Johnson is one of the creators of NotebookLM, Google’s still evolving AI-powered research tool trained on sources you provide. Designed to help users derive key insights from their own notes and other chosen resources, The Verge says that with time, it “could be the most powerful and personal chatbot on the internet.”
 
Steven is the bestselling author over a dozen books about how innovations drive change in society. His latest book, Extra Life: A Short History of Living Longer, explores how the human species managed to double life expectancy in just one hundred years. Following the book's release, he hosted the Extra Life miniseries examining public health innovations that enabled us to live longer. In a serialized essay follow-up to Extra Life, Johnson published Immortality: A User’s Guide, pondering what would happen if we could double life expectancy yet again. His next book, The Infernal Machine, is about anarchism, the rise of the modern detective, and the birth of the surveillance state.
 
When he’s not building the next big AI tool or writing his next bestseller, Steven keeps himself busy with many projects, all focused on brilliant ideas and innovative technologies.
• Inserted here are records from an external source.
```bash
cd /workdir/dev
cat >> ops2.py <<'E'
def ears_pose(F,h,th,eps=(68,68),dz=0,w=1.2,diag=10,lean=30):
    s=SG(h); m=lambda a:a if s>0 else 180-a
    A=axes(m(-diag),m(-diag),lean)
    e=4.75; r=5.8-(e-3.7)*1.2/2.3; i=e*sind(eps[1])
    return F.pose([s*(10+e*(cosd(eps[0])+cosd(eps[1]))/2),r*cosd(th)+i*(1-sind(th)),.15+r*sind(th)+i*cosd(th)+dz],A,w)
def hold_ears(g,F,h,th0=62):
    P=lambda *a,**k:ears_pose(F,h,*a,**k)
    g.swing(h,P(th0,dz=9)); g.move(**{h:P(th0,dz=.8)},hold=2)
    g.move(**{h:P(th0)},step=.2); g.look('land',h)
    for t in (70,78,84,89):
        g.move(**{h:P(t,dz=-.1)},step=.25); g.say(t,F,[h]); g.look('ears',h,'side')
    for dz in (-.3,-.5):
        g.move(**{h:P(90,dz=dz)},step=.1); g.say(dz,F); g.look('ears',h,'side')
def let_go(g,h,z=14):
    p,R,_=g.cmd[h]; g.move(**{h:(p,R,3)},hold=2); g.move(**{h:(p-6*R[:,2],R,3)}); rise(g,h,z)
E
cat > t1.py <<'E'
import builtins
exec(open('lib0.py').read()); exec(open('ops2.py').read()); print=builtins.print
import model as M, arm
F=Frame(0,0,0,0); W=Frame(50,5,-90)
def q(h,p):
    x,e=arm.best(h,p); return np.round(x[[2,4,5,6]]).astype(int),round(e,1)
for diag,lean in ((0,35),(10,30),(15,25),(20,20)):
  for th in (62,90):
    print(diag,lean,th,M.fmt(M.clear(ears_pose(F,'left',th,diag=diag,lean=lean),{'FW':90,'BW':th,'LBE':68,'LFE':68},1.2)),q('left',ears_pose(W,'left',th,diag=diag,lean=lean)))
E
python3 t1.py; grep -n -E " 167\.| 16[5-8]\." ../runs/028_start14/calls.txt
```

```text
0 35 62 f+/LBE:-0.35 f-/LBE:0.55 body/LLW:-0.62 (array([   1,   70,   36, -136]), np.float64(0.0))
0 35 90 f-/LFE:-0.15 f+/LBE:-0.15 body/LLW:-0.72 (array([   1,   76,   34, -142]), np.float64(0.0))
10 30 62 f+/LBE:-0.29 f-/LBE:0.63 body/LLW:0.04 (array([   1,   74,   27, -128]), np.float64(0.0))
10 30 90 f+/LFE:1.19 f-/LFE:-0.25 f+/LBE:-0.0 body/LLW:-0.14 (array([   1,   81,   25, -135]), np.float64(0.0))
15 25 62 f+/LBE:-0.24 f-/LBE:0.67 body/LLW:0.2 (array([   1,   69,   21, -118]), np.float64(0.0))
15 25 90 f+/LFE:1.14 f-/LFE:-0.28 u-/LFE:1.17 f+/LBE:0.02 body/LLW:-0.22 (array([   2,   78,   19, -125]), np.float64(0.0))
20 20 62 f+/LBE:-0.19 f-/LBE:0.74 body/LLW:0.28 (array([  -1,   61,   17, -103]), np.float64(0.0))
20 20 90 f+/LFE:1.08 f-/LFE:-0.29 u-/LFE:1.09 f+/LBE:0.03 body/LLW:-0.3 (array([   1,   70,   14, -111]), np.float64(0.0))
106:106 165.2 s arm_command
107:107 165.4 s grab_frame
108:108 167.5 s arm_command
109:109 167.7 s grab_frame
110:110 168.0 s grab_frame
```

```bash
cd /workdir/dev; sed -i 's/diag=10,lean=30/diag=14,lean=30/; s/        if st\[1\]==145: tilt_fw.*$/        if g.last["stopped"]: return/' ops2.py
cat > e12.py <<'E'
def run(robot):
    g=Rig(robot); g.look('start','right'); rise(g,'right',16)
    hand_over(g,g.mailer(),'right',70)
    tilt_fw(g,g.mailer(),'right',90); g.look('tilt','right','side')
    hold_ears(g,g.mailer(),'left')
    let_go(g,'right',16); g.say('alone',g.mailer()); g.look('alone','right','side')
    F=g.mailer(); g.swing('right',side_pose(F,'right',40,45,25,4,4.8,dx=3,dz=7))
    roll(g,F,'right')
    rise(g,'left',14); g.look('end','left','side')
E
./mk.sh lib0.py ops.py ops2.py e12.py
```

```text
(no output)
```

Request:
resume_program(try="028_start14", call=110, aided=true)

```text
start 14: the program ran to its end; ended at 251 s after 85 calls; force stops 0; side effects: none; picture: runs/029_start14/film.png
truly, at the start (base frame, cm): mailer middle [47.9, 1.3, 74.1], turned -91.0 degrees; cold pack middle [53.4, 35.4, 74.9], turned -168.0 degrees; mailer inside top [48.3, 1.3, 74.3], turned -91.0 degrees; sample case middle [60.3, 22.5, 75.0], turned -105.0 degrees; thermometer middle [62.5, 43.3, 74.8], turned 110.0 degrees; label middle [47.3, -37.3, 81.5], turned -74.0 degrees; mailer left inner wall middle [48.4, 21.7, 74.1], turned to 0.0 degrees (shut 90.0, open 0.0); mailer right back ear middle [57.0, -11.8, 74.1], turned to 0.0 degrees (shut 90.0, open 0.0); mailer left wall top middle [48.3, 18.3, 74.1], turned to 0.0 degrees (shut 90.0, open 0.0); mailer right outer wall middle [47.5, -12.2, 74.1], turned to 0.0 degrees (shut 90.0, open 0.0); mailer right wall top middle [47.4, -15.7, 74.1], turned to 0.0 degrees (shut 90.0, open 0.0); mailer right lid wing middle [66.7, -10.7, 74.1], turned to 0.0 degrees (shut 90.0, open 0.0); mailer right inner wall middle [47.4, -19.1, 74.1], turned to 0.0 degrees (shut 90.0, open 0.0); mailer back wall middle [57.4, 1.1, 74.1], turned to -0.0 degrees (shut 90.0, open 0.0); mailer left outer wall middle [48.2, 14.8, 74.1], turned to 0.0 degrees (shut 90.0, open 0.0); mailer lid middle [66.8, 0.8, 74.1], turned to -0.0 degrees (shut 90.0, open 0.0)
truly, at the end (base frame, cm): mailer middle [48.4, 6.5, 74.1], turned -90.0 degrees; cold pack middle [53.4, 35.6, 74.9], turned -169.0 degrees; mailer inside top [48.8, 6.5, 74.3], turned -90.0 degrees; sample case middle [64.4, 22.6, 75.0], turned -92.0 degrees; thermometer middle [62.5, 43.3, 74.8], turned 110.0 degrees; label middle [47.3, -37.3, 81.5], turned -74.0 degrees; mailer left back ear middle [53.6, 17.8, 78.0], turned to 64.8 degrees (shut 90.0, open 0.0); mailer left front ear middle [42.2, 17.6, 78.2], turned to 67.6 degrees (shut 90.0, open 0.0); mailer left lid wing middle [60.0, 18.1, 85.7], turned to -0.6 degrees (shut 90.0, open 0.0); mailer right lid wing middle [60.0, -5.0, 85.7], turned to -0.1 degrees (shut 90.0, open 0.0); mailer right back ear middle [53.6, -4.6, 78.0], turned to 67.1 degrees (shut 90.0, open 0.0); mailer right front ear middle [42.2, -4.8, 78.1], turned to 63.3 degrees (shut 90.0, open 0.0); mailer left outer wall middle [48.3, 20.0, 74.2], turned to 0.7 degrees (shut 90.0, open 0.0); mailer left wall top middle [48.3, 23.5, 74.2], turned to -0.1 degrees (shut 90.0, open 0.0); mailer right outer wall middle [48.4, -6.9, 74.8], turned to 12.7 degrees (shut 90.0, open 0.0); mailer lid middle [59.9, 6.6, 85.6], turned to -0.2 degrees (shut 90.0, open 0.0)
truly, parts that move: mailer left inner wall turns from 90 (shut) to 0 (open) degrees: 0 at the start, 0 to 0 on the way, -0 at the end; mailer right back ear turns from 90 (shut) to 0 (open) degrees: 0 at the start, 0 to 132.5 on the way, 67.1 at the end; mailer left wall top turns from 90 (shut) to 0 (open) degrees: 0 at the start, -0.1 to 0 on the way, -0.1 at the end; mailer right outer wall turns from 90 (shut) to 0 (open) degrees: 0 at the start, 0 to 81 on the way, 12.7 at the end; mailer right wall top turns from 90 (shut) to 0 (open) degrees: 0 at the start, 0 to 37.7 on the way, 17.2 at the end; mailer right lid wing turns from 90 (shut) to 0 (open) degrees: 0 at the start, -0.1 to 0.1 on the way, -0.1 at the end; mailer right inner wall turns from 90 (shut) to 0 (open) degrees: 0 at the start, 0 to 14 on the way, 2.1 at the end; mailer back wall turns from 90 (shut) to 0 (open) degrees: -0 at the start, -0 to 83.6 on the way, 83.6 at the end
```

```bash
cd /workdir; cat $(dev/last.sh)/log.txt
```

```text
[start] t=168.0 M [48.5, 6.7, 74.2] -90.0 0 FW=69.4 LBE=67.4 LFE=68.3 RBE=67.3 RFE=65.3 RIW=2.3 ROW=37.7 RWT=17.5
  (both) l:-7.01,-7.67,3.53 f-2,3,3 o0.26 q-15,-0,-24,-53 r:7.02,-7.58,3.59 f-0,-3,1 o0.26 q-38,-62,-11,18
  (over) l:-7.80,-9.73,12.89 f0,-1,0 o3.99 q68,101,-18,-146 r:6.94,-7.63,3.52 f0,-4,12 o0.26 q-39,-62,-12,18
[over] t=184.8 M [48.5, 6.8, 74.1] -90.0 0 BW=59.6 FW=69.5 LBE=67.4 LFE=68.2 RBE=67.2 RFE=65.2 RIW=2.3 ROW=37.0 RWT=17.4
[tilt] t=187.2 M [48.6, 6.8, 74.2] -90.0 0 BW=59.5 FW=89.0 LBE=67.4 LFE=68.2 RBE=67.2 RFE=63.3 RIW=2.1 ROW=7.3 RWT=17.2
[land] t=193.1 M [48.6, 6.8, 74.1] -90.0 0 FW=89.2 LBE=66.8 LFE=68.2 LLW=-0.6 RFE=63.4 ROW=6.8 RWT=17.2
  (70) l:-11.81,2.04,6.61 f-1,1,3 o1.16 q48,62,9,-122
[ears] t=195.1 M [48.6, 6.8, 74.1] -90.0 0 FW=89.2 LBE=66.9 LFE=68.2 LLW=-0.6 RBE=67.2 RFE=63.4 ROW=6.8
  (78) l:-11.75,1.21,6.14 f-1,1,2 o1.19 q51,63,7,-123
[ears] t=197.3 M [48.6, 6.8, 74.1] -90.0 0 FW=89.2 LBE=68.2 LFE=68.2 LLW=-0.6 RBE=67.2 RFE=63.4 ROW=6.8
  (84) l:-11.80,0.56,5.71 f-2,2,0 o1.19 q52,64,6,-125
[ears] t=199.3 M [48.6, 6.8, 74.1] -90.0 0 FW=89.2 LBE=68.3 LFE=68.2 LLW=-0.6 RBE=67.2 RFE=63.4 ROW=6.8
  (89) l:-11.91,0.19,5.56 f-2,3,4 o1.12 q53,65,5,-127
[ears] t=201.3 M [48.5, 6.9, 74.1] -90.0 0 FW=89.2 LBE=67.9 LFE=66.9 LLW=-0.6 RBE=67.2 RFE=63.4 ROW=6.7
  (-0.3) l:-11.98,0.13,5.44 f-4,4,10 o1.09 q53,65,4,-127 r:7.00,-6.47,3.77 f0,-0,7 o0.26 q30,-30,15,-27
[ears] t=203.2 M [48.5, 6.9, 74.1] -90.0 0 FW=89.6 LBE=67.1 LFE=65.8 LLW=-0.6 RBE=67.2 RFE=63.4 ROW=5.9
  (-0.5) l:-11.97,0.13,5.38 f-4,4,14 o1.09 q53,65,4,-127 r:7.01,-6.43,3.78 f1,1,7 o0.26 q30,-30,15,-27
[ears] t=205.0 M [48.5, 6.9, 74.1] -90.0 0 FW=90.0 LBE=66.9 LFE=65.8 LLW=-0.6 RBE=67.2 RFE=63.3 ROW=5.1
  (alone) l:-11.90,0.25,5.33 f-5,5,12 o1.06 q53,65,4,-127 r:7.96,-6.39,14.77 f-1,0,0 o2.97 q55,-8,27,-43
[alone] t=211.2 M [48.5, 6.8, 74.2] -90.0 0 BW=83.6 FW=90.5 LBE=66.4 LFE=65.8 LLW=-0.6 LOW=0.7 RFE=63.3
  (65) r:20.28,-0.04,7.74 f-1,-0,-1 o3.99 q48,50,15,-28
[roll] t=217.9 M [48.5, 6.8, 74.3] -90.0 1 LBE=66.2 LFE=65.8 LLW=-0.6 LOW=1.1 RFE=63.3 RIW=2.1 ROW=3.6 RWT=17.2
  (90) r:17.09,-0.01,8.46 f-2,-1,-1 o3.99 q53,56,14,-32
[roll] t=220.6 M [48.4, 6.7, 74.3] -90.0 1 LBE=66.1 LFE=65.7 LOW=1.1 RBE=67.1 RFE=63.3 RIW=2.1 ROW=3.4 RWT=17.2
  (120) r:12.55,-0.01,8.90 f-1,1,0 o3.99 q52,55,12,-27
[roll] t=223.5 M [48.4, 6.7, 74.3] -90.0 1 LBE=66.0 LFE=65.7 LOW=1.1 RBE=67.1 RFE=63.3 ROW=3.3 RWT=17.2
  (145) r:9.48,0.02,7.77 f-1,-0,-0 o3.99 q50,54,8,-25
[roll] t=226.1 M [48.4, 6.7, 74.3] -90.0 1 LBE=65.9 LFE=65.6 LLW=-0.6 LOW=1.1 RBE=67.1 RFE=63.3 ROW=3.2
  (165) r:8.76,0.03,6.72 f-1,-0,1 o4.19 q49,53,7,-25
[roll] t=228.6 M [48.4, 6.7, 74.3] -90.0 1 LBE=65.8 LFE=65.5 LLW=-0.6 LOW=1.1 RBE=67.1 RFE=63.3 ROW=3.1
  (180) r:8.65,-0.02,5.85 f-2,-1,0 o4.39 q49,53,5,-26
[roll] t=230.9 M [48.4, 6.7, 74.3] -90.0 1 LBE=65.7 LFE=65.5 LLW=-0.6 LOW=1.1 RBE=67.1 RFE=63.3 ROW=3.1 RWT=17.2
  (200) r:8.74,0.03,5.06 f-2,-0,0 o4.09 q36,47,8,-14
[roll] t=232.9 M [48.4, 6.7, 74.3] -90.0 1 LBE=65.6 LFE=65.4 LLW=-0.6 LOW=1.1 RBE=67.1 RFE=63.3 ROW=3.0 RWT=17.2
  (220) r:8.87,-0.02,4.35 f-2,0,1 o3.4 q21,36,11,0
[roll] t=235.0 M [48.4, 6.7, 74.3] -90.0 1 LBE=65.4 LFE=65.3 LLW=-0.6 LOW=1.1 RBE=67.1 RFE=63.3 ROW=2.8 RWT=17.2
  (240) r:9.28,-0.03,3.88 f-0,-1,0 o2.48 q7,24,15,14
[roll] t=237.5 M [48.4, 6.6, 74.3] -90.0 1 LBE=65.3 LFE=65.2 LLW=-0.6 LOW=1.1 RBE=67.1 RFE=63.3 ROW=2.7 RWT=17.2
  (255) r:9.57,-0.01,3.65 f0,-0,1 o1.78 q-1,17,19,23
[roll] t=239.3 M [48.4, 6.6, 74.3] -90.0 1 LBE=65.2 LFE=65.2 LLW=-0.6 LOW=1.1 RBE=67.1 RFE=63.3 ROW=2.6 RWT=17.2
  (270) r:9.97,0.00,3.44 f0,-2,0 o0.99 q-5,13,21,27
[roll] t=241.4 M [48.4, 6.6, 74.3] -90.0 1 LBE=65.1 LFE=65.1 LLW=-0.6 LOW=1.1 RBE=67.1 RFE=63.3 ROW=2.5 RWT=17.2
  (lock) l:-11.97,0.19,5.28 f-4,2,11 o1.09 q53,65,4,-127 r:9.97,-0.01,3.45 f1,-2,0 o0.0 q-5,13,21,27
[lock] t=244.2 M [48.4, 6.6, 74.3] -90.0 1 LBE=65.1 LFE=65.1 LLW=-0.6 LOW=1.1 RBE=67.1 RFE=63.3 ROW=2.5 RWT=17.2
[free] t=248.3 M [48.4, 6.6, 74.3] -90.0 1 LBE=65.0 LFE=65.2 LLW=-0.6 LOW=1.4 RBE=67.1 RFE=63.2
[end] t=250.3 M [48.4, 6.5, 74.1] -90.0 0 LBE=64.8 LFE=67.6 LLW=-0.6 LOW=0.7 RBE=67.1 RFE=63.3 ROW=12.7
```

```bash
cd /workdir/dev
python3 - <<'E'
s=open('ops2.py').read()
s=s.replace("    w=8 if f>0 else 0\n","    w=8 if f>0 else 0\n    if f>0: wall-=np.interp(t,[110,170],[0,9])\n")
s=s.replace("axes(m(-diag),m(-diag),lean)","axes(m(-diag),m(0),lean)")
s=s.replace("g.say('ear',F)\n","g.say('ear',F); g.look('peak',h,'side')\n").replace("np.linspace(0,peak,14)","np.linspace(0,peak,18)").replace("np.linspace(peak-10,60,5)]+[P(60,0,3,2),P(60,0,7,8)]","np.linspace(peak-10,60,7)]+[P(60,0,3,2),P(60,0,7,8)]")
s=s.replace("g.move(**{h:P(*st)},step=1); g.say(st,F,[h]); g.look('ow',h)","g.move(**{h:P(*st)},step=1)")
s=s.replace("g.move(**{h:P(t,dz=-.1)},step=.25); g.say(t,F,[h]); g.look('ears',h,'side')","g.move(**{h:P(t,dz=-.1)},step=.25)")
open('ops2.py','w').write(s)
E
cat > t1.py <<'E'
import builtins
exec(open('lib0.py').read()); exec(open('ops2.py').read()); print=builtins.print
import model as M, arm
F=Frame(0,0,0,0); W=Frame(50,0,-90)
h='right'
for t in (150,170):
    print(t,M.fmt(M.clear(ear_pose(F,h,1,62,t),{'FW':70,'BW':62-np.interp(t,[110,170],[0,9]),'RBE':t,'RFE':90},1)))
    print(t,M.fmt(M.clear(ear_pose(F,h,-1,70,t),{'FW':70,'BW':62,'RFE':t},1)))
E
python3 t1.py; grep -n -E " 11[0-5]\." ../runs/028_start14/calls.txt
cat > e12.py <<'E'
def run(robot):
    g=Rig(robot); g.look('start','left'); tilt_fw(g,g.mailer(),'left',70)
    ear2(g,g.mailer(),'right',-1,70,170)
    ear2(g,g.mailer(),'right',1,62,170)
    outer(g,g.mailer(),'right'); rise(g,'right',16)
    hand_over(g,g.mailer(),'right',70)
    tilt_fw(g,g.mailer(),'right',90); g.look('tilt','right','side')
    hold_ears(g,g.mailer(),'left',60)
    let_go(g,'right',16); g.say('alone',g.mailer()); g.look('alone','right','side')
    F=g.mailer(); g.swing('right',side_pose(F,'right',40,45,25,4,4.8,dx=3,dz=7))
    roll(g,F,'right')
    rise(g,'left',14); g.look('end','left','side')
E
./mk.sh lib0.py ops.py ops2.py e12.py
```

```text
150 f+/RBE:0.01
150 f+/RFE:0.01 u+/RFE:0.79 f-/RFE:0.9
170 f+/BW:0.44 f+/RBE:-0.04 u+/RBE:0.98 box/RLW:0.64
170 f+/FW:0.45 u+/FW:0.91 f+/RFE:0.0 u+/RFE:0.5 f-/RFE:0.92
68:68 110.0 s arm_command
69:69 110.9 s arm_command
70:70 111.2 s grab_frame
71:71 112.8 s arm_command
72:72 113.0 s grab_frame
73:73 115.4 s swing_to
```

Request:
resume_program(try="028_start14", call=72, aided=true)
His Substack, Adjacent Possible, is an eclectic exploration of how new ideas come into the world and the good and bad that happens when they come to fruition. He hosts the TED Interview podcast where he dives deep into the work and ideation processes of the most influential TED speakers. He pens “Hidden Heroes,” a series of in-depth profiles on innovators whose inventions make the modern world run but whose stories are largely unknown. These tributes to those who shaped technology can also be listened to on the Hidden Heroes podcast. His American Innovations podcast examined the science behind America’s biggest breakthroughs and how time, place, and people converged to make these inventions possible.
 
How We Got to Now, Johnson’s book detailing the secret history behind everyday objects, debuted at #4 on the New York Times bestseller list and was a finalist for the PEN/E.O. Wilson Literary Science Writing Award. The six-part television adaptation was nominated for an Emmy. Other popular titles include Where Good Ideas Come From, Ghost Map, Everything Bad is Good for You, Farsighted, Enemy of All Mankind, and Wonderland, which inspired the #1 iTunes podcast of the same name.
Steven Johnson is a regular contributor to the New York Times, Wall Street Journal, Wired, and many other publications. His TED talks have been viewed over five million times.

Topics

Where Good Ideas Come From: The Patterns Of Innovation.

Steven discusses the seven patterns of unusually innovative teams and organizations that he examined in his bestselling book and influential TED talk. He explains how "slow hunches" are more important than "lightbulb moments" and explains how the 18th-century coffeehouse was a model of multi-disciplinary collaboration. And he looks at how modern platforms like the World Wide Web and Twitter have encouraged breakthrough ideas in the modern age.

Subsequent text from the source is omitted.